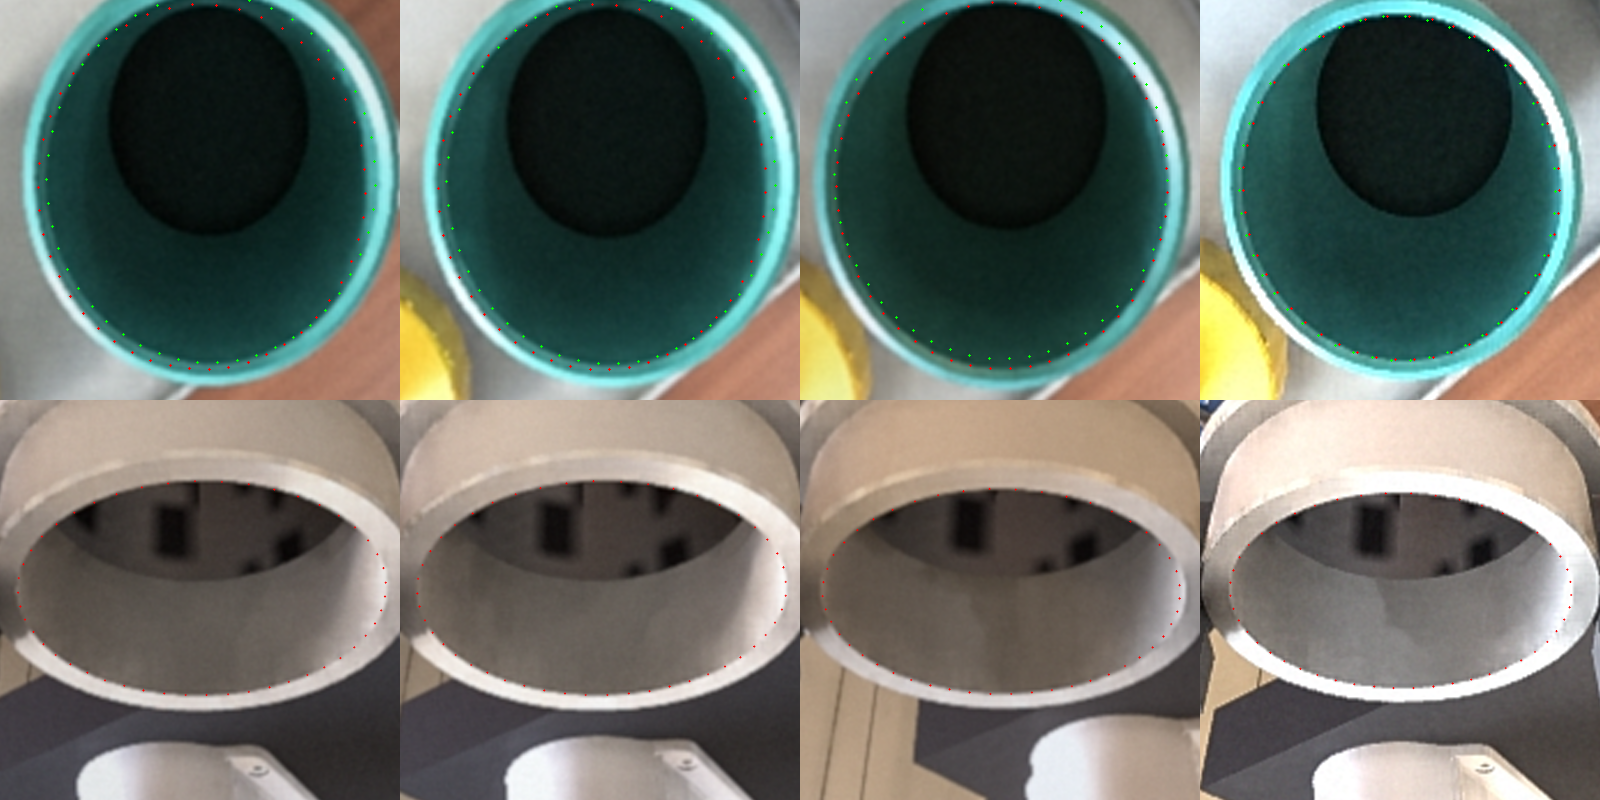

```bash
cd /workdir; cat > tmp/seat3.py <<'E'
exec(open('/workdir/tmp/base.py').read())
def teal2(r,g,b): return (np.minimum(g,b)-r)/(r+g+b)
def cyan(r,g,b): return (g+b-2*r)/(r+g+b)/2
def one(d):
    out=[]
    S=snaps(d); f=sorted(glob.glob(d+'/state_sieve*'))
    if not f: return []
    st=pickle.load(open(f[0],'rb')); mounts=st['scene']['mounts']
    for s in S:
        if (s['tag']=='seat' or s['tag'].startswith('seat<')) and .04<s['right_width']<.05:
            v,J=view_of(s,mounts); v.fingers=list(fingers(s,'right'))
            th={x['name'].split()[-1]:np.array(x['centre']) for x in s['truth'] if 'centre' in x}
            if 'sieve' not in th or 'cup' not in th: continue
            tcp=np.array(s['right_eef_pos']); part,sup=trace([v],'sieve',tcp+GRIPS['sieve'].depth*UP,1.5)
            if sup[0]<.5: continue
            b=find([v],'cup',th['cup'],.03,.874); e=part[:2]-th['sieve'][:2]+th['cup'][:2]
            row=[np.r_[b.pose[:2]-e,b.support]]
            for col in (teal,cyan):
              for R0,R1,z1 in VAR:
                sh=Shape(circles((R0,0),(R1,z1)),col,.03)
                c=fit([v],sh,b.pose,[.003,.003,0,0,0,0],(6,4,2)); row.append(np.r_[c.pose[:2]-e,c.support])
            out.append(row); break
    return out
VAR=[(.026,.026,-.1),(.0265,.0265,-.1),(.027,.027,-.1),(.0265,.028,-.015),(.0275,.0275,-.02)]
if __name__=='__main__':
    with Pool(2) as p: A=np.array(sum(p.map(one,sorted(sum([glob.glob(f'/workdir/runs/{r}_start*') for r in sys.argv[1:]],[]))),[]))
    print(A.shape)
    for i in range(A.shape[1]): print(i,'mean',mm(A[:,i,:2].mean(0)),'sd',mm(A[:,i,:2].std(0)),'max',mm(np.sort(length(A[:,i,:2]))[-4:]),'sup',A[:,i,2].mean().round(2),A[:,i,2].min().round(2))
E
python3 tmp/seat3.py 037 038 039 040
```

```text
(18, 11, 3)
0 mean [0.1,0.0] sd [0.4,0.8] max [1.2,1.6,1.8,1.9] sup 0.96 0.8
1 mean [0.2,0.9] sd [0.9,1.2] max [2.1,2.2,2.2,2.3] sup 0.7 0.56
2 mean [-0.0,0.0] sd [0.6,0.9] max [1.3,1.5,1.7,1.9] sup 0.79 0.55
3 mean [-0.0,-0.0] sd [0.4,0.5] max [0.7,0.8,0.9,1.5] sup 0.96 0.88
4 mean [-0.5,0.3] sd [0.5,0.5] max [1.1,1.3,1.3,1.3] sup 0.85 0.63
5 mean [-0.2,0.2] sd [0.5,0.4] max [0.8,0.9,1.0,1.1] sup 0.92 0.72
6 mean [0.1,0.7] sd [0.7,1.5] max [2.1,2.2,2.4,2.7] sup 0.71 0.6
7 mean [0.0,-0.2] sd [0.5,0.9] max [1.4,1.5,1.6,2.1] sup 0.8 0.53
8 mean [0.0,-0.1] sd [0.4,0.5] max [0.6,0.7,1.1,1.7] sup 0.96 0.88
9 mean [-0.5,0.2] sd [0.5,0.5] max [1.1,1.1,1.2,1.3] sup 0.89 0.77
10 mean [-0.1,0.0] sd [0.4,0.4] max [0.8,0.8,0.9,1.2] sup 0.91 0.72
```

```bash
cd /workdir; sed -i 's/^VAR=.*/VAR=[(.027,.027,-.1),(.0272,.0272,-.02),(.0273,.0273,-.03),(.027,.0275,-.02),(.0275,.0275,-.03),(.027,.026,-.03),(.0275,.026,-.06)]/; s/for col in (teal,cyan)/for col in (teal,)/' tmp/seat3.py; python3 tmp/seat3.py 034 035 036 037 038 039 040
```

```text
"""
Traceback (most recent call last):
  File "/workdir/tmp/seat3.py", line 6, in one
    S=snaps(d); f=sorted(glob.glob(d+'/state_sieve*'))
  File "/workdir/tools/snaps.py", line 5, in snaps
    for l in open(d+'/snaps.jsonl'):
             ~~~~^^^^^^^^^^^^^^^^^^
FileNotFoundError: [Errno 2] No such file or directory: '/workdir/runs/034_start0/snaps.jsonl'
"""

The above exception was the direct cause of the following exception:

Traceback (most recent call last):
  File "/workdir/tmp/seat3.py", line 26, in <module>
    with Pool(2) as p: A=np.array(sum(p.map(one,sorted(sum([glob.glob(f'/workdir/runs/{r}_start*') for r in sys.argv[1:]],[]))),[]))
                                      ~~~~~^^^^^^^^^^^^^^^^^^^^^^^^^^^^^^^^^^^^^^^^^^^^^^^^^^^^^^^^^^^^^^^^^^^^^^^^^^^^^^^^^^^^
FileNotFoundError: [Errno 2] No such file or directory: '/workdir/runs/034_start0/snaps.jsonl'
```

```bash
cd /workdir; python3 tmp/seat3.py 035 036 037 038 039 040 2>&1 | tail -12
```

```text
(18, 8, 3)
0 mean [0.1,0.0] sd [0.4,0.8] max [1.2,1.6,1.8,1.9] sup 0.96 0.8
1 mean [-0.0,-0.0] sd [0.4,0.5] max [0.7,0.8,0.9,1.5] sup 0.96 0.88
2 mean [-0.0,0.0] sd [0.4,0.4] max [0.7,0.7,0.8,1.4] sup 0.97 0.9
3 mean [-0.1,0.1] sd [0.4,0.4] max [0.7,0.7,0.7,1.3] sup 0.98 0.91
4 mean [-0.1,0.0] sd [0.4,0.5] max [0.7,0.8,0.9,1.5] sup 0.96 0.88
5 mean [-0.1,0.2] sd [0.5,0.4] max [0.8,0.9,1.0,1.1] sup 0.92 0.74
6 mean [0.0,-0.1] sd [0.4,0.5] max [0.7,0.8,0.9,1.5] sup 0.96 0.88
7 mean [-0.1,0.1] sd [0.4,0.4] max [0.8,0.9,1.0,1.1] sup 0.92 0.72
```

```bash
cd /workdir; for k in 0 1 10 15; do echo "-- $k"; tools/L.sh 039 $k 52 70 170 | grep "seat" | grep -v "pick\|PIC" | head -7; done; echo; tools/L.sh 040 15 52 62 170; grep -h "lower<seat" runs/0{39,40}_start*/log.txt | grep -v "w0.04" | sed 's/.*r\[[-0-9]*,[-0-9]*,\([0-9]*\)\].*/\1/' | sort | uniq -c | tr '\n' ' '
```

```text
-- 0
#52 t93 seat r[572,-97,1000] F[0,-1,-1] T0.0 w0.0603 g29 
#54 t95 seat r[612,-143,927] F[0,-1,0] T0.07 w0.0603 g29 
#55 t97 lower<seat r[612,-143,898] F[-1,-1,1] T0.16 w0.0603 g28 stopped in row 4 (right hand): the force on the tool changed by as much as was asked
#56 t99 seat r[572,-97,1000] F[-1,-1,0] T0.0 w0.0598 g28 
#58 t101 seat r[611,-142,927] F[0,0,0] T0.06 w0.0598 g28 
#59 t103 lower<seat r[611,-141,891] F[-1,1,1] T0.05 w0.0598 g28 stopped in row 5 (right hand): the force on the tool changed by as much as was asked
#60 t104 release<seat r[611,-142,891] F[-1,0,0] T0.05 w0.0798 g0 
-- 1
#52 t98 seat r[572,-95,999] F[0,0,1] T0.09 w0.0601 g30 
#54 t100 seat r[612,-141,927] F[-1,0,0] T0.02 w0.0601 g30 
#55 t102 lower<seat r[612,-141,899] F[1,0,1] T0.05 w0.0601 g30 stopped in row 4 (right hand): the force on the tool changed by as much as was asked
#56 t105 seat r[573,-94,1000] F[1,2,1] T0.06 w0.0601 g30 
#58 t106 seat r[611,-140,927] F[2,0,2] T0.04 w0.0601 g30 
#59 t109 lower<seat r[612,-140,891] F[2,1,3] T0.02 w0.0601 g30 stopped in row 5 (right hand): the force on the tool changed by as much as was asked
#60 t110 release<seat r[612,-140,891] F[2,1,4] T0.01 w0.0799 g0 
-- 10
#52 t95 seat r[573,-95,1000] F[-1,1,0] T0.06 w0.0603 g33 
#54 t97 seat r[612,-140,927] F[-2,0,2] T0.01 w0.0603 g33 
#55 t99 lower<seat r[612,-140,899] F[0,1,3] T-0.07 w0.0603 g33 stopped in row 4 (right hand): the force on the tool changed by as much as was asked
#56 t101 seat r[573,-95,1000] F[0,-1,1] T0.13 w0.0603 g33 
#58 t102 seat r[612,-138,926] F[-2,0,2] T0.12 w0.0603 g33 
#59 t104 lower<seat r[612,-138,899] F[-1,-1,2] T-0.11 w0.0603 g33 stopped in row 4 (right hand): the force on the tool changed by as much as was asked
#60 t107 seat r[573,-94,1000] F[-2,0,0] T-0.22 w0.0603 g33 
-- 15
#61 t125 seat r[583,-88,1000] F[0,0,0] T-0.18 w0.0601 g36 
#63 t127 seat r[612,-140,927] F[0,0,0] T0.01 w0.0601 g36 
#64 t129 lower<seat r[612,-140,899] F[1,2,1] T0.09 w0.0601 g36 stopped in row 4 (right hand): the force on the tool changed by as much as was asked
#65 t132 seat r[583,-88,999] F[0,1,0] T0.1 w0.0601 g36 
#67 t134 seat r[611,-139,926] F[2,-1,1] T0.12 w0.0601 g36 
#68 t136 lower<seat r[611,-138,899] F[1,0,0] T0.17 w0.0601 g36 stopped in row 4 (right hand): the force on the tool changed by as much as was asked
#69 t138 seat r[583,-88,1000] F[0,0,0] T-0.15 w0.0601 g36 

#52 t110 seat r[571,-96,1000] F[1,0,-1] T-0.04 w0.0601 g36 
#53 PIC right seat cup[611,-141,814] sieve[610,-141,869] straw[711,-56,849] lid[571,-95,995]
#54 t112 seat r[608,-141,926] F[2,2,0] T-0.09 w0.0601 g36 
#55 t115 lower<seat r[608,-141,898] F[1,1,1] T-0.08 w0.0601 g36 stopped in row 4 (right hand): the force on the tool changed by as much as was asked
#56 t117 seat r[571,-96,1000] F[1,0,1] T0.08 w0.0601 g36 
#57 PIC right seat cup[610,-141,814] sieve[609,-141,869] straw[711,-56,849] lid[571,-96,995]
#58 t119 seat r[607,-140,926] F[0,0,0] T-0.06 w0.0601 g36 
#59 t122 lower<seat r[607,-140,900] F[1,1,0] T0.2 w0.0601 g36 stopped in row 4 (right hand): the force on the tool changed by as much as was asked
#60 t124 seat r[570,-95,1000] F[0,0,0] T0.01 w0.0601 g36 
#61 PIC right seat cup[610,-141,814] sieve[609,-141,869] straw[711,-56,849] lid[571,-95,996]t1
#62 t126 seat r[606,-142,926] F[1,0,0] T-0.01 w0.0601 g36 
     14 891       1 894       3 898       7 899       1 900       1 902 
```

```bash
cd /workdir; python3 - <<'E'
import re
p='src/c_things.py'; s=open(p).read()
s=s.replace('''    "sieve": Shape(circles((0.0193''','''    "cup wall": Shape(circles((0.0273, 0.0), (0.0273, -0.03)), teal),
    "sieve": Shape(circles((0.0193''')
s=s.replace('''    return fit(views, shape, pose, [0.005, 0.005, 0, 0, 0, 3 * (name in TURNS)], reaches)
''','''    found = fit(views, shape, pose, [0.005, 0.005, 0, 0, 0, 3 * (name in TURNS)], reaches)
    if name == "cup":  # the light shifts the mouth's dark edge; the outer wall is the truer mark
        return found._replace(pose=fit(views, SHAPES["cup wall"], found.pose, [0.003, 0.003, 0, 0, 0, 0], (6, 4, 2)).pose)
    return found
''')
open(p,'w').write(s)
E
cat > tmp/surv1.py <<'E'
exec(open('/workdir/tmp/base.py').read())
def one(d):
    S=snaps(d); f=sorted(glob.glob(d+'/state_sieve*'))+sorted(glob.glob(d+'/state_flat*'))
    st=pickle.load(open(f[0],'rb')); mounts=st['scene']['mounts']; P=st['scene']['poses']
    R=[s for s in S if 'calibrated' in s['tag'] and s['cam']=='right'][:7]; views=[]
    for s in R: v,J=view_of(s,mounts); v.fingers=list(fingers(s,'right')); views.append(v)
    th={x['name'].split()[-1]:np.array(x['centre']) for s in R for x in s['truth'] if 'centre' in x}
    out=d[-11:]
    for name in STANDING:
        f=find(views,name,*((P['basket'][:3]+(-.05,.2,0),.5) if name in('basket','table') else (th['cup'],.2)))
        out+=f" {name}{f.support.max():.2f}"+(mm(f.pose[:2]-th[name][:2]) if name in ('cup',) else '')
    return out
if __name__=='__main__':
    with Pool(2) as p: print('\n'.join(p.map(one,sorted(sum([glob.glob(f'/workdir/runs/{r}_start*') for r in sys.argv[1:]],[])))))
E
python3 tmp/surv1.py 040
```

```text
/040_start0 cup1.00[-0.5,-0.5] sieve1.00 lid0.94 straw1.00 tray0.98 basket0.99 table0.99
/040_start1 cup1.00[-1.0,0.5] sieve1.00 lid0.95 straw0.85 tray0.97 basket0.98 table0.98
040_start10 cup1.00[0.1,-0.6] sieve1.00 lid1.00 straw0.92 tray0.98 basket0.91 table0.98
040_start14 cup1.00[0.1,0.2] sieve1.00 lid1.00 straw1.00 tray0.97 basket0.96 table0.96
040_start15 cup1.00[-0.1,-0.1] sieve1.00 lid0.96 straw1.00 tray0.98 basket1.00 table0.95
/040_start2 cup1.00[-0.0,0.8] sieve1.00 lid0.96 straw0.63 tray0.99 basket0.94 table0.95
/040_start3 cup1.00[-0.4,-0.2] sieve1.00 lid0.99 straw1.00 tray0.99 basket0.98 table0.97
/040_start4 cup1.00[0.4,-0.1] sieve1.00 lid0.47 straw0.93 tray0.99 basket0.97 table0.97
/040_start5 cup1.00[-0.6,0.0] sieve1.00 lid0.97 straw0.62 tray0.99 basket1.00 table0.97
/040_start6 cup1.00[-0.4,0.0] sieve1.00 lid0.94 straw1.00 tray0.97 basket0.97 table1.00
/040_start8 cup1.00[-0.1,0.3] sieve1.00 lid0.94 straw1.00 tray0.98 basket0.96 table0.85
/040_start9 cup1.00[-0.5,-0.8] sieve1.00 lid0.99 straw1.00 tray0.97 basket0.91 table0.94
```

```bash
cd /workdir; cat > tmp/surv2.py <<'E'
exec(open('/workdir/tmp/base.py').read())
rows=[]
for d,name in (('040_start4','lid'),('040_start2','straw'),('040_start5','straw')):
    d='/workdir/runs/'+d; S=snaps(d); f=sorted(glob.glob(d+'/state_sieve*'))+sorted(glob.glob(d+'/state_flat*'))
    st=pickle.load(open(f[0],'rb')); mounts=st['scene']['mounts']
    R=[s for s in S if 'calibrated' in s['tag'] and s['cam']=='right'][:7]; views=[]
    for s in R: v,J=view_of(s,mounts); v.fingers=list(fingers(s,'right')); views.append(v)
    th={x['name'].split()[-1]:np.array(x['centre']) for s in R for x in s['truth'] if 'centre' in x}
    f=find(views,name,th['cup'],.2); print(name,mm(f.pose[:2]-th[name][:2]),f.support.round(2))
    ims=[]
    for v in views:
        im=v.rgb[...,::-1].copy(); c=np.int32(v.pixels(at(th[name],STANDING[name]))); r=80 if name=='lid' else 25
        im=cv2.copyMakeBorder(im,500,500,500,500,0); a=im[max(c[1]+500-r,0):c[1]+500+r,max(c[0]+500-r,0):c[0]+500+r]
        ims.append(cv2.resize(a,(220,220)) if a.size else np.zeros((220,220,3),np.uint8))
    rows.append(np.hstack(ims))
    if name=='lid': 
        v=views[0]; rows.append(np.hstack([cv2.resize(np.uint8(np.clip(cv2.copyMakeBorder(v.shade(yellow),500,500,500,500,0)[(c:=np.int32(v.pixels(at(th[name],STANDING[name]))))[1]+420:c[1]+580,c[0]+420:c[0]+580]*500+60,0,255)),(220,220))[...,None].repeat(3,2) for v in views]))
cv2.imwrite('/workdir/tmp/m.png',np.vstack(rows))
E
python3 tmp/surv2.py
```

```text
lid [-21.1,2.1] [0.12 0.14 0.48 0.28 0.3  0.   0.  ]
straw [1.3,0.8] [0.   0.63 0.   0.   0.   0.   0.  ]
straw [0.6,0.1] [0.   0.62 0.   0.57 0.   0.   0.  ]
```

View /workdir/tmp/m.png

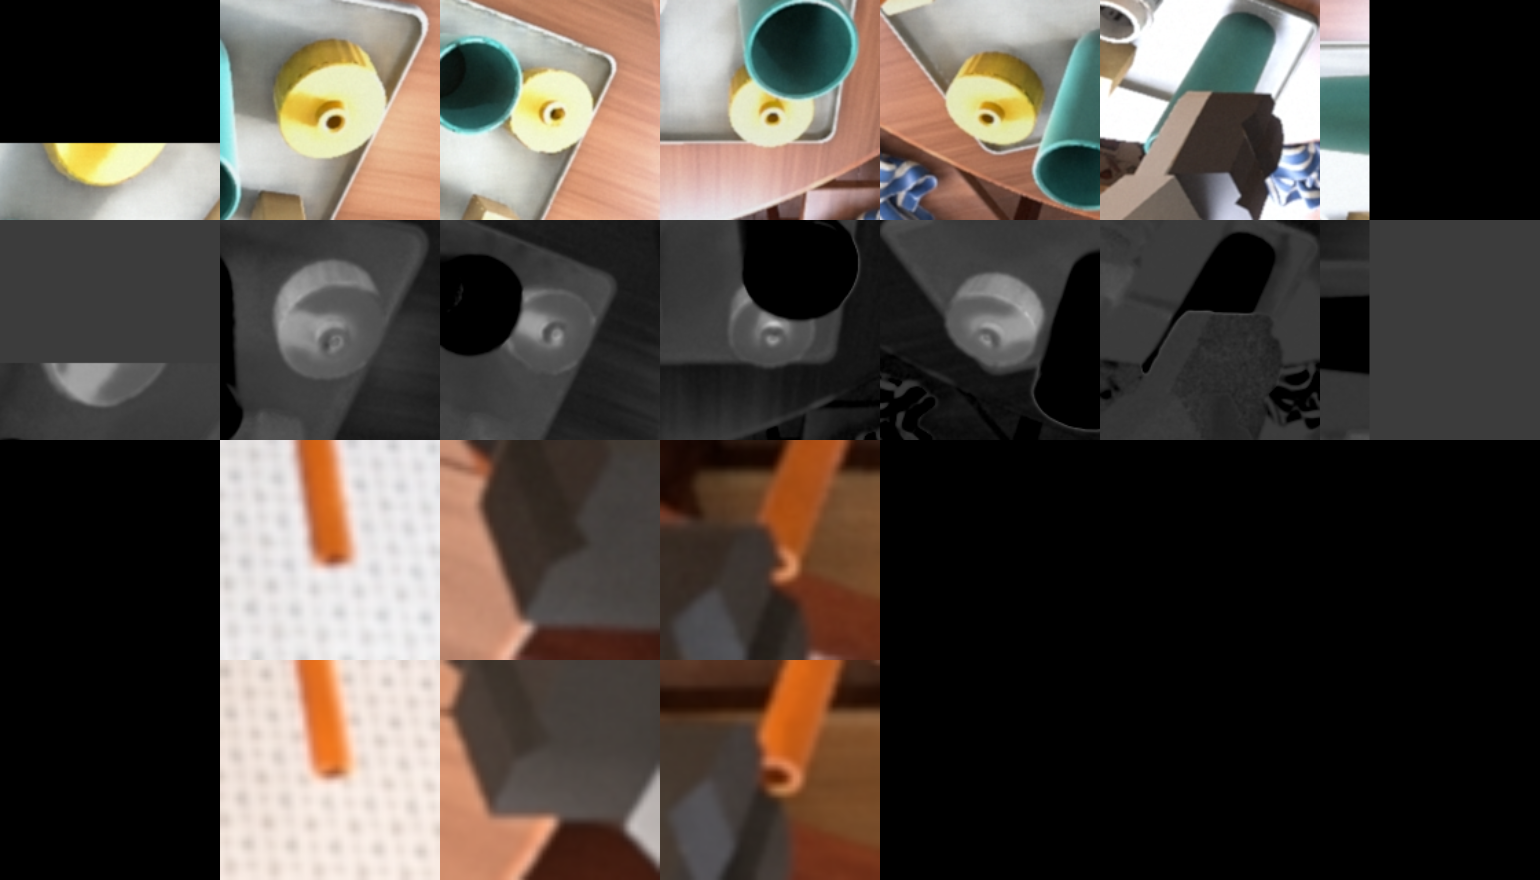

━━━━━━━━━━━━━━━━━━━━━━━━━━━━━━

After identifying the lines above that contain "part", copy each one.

            tcp=np.array(s['right_eef_pos']); part,sup=trace([v],'sieve',tcp+GRIPS['sieve'].depth*UP,1.5)
            b=find([v],'cup',th['cup'],.03,.874); e=part[:2]-th['sieve'][:2]+th['cup'][:2]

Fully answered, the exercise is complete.